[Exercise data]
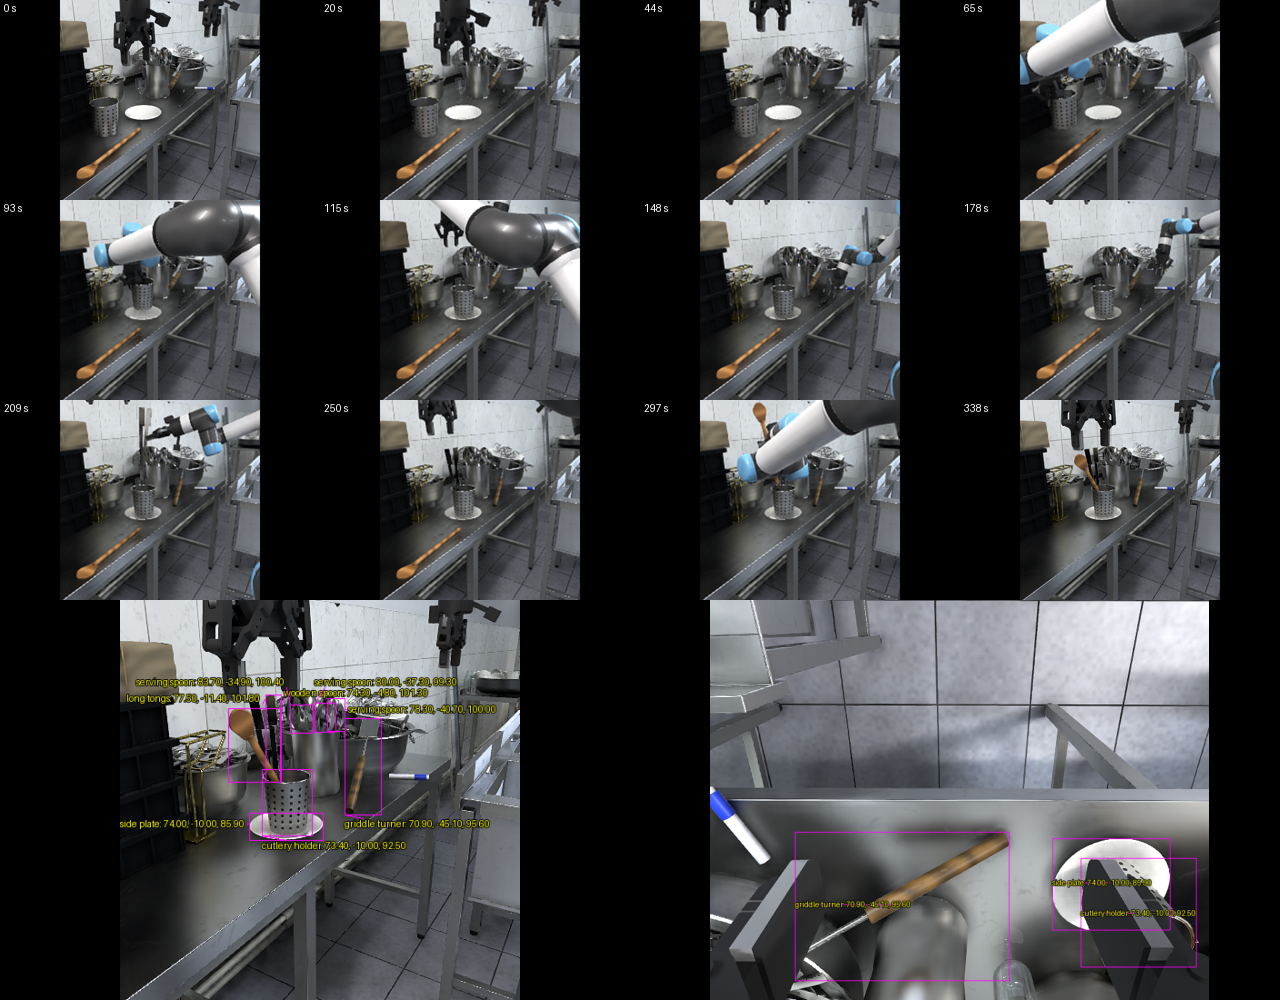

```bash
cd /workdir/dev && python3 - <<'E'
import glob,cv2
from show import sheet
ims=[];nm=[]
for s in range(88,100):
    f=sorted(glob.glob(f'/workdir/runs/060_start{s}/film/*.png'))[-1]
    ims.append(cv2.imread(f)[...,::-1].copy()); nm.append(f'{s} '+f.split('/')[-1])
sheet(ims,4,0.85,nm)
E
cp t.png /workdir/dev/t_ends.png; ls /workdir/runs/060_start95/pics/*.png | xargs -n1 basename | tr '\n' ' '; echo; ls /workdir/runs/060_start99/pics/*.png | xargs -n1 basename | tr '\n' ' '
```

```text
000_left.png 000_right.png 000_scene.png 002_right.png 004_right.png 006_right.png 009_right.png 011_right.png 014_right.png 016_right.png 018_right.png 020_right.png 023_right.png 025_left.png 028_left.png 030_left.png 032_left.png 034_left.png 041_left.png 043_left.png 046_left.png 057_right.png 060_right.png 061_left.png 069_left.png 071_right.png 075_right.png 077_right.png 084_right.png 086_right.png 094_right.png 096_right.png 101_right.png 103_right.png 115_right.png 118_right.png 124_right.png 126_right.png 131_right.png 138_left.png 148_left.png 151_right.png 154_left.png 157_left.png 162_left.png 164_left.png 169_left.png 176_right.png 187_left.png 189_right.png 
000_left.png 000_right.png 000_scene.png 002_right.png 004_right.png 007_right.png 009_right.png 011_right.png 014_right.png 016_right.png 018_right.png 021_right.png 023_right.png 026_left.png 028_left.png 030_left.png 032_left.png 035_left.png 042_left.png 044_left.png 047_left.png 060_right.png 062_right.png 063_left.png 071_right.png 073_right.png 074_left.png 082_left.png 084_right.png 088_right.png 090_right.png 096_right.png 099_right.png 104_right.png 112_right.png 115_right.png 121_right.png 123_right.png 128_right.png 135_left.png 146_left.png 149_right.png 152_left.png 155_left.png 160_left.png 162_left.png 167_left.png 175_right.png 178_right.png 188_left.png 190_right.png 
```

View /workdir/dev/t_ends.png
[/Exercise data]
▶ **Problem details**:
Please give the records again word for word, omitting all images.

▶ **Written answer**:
```bash
cd /workdir/dev && python3 - <<'E'
import glob,cv2
from show import sheet
ims=[];nm=[]
for s in range(88,100):
    f=sorted(glob.glob(f'/workdir/runs/060_start{s}/film/*.png'))[-1]
    ims.append(cv2.imread(f)[...,::-1].copy()); nm.append(f'{s} '+f.split('/')[-1])
sheet(ims,4,0.85,nm)
E
cp t.png /workdir/dev/t_ends.png; ls /workdir/runs/060_start95/pics/*.png | xargs -n1 basename | tr '\n' ' '; echo; ls /workdir/runs/060_start99/pics/*.png | xargs -n1 basename | tr '\n' ' '
```

```text
000_left.png 000_right.png 000_scene.png 002_right.png 004_right.png 006_right.png 009_right.png 011_right.png 014_right.png 016_right.png 018_right.png 020_right.png 023_right.png 025_left.png 028_left.png 030_left.png 032_left.png 034_left.png 041_left.png 043_left.png 046_left.png 057_right.png 060_right.png 061_left.png 069_left.png 071_right.png 075_right.png 077_right.png 084_right.png 086_right.png 094_right.png 096_right.png 101_right.png 103_right.png 115_right.png 118_right.png 124_right.png 126_right.png 131_right.png 138_left.png 148_left.png 151_right.png 154_left.png 157_left.png 162_left.png 164_left.png 169_left.png 176_right.png 187_left.png 189_right.png 
000_left.png 000_right.png 000_scene.png 002_right.png 004_right.png 007_right.png 009_right.png 011_right.png 014_right.png 016_right.png 018_right.png 021_right.png 023_right.png 026_left.png 028_left.png 030_left.png 032_left.png 035_left.png 042_left.png 044_left.png 047_left.png 060_right.png 062_right.png 063_left.png 071_right.png 073_right.png 074_left.png 082_left.png 084_right.png 088_right.png 090_right.png 096_right.png 099_right.png 104_right.png 112_right.png 115_right.png 121_right.png 123_right.png 128_right.png 135_left.png 146_left.png 149_right.png 152_left.png 155_left.png 160_left.png 162_left.png 167_left.png 175_right.png 178_right.png 188_left.png 190_right.png 
```

View /workdir/dev/t_ends.png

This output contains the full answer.